Dans le pays ou je vis, et depuis plus de deux siècles, le droit, la loi, la Constitution et le bon sens proclament que l’on ne peut pas être jugé sur ce que l’on est mais sur ce que l’on fait. (Je me dépêche d’écrire ce billet au risque que cela ne change dans un futur proche). Et pourtant, il est d’usage de s’exclamer, du fond des canapés de la salle des profs (ou des chaises, des tabourets voire devant la machine à café, c’est selon) :  « Ah, ce Kévin ! Lui, c’est vraiment un bon élève. »

Nous avons donc ce brave Kévin, enfant devenu élève (grâce à la magie contenue dans la porte d’entrée de son école, je vous le rappelle) soudain tout auréolé d’une grâce intrinsèque : il EST bon. Point. Les choses sont ou ne sont pas. Lui il est. Un sacré veinard ce Kévin.
Enfin, pas si veinard que ça quand on y pense bien. Parce que si cette « bonitude » est intrinsèque, il n’y est pour rien et ne peut rien faire ni pour la conserver, ni pour la perdre. (Tenez par exemple, moi qui suis intrinsèquement pas très grande, j’ai beau faire, je ne peut pas avoir les jambes d’Adriana Karembeu et les 1.85 m qui vont avec et je conserve mon 1.65  m sans aucun effort.) Et voila que notre bon Kévin, qui n’en peut mais, risque d’un jour de devenir un cancre achevé à force de ne rien changer à ce qu’il est. Rappelez vous de Jennifer, une si bonne élève en 6e qui a fini par redoubler sa troisième. Personne n’a compris pourquoi.

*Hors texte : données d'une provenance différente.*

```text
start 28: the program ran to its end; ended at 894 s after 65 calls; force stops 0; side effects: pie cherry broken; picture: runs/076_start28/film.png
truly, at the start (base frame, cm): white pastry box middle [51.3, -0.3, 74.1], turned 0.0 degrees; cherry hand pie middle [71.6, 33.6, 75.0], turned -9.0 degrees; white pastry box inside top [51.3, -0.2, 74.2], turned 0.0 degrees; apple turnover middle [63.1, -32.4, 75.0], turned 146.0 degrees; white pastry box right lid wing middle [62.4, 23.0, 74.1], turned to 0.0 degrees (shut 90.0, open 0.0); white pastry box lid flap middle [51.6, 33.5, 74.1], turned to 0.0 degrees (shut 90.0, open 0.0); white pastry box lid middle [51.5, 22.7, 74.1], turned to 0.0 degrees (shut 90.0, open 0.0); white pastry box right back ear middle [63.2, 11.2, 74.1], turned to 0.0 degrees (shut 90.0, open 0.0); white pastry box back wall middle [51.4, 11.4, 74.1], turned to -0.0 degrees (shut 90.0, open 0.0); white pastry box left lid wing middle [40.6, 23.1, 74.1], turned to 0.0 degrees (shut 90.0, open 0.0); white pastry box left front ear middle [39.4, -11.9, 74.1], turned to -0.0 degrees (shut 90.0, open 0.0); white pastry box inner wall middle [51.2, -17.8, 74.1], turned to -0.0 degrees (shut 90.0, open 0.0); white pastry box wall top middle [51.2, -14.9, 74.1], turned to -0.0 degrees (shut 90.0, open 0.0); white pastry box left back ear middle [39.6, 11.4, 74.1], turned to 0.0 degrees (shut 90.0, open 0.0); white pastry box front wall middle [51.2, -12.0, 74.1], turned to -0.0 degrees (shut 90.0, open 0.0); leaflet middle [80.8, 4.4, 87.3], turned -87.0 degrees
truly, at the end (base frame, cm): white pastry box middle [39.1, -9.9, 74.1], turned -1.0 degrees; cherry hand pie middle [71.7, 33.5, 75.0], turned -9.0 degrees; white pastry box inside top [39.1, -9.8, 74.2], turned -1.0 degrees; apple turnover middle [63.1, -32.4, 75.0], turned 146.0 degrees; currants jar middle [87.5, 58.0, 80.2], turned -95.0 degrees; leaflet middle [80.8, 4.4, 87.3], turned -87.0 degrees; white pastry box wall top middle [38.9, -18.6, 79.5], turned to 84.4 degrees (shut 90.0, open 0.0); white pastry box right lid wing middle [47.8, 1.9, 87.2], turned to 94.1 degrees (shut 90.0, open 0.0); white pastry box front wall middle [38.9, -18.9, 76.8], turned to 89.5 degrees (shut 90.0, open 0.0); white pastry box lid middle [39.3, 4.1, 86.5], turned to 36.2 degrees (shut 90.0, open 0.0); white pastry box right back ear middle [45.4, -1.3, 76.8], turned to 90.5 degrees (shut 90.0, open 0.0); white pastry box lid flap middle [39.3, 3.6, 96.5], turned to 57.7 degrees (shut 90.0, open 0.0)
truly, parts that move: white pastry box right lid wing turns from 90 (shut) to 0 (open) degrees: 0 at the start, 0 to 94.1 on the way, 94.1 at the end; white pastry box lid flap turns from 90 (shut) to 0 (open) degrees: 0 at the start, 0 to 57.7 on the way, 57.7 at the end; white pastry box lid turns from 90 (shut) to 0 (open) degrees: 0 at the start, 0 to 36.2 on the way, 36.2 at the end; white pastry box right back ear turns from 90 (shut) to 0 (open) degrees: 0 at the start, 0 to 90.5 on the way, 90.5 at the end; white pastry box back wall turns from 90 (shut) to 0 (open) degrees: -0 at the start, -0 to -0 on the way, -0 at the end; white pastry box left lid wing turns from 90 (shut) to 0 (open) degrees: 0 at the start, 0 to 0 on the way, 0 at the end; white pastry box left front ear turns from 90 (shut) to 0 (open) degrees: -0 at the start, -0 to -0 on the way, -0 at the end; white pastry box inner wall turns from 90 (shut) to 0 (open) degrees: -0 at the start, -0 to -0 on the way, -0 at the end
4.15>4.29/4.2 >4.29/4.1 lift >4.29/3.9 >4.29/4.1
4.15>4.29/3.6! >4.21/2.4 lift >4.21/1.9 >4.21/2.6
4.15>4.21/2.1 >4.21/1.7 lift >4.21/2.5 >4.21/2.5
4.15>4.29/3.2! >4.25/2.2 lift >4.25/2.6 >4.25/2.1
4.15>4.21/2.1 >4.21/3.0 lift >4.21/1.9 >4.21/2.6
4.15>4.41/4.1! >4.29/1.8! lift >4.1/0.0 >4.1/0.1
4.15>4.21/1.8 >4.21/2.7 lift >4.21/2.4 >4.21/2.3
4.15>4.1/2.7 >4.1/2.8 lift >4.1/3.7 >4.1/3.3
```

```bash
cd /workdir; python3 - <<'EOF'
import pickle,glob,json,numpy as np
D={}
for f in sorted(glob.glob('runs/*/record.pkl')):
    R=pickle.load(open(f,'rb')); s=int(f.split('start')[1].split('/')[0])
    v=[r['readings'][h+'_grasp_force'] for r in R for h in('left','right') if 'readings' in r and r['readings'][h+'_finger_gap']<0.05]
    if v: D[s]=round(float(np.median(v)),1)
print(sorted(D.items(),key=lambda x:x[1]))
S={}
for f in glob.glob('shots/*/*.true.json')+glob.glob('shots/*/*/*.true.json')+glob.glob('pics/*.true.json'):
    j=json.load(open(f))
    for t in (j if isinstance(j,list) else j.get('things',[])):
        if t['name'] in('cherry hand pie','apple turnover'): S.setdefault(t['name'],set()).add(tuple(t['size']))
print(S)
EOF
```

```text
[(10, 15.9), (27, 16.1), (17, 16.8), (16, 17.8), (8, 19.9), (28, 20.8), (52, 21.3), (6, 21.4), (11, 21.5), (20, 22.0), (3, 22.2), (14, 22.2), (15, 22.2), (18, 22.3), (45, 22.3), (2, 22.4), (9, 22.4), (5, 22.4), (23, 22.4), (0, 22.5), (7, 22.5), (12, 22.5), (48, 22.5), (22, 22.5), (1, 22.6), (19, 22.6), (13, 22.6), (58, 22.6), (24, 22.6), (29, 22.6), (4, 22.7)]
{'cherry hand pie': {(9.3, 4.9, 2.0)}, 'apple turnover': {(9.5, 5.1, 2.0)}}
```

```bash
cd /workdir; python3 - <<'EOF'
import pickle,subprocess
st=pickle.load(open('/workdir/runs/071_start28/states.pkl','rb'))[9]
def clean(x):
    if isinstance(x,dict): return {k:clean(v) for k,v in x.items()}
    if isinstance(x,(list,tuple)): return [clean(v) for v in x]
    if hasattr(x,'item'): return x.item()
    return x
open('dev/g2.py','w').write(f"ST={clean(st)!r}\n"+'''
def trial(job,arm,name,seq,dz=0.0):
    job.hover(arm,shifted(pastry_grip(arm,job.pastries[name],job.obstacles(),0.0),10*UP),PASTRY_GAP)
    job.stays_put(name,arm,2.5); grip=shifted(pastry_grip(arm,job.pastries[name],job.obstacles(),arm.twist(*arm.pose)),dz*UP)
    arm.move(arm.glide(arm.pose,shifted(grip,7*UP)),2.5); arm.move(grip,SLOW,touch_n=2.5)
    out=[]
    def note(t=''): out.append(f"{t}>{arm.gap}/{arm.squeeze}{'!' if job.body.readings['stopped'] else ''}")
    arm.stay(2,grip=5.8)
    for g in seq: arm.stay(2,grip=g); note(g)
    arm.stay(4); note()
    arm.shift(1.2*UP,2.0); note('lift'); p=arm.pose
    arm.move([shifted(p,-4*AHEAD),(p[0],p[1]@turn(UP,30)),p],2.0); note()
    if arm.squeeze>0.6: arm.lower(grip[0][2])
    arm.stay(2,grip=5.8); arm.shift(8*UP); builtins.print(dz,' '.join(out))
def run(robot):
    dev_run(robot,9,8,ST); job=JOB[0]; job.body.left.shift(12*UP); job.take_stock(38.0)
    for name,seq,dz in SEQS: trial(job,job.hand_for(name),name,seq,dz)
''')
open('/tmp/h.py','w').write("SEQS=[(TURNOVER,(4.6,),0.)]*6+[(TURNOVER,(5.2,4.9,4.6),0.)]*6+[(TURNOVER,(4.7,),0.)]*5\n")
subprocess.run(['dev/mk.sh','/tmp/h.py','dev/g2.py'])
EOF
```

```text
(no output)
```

Inversement, Manfred, tout le monde s’accorde pour dire qu’il est mauvais élève. Donc, il l’est. De toute façon, même s’il n’en était pas convaincu au départ, à force de se l’entendre dire (ou d’en recevoir plusieurs fois par jour les preuves), il l’est. Si les adultes qui l’entourent, ses professeurs par exemple, le disent à ses parents qui en acceptent le constat, ce n’est pas Manfred qui va les contredire du haut de ses onze ans. Quelque chose lui dit que les adultes en savent un peu plus long que lui sur deux deux ou trois trucs. S’ils disent qu’il est nul, il l’est. Point. Et il le restera quoi qu’il fasse de toute façon puisque c’est une de ses qualités intrinsèques et reconnues par tous. Un part de son identité. Alors, il ne va pas se fatiguer à faire des efforts. Par contre, il pourrait peut être essayer de se distinguer en étant le plus mauvais. Ce serait déjà ça, non ?

Donc, en guise de première conclusion, je pense que dire d’un élève (et à plus forte raison dire À un élève) qu’il est bon ou qu’il est mauvais, c’est lui accrocher un sacré boulet au pied !

Bon, imaginons que je vous aie convaincu(e), vous avez décidé de ne plus jamais juger un élève sur ce qu’il est. Dorénavant, vous ne les jugerez que sur leurs actes. Enfin, vous allez essayer. C’est un bon début.
Seulement voila, le jour de la rentrée, quand vous rencontrez vos élèves pour la première fois, ils ne sortent pas de l’usine à enfants, tout neufs dans leur cellophane. Ils ont un passé. Un passif. Leurs enseignants, leurs parents, leurs grands parents, leurs condisciples, etc… les ont déjà associé à une catégorie : les bons élèves, les élèves moyens, les mauvais élèves. Catégories qu’ils ont intégré comme étant une part de leur identité.
Et quelle que soit votre bonne volonté de ne pas adhérer à cette taxonomie destructrice, votre principal ennemi dans cette démarche, c’est Kévin, c’est Jennifer et c’est Manfred. Ce sont eux qu’il va falloir extirper des cases dans lesquels ils sont confortablement installés. Vous allez les déranger dans l’image d’eux même qu’ils se sont construite cahin-caha. Vous allez  devoir remettre en cause ce qu’ils croient être, et les convaincre que la vérité est ailleurs.

C’est une démarche extrêmement violente que vous allez entreprendre. C’est pour cela qu’il va falloir agir avec toute la douceur et la bienveillance dont vous disposez. (Cherchez bien, il en reste toujours un peu quelque part, même après huit heures de cours,  à 17h20  juste avant la sonnerie…)

Et malgré tous vos efforts, on ne peut même pas être sûr que vous gagnerez.

Mais ça vaut sacrément la peine d’essayer.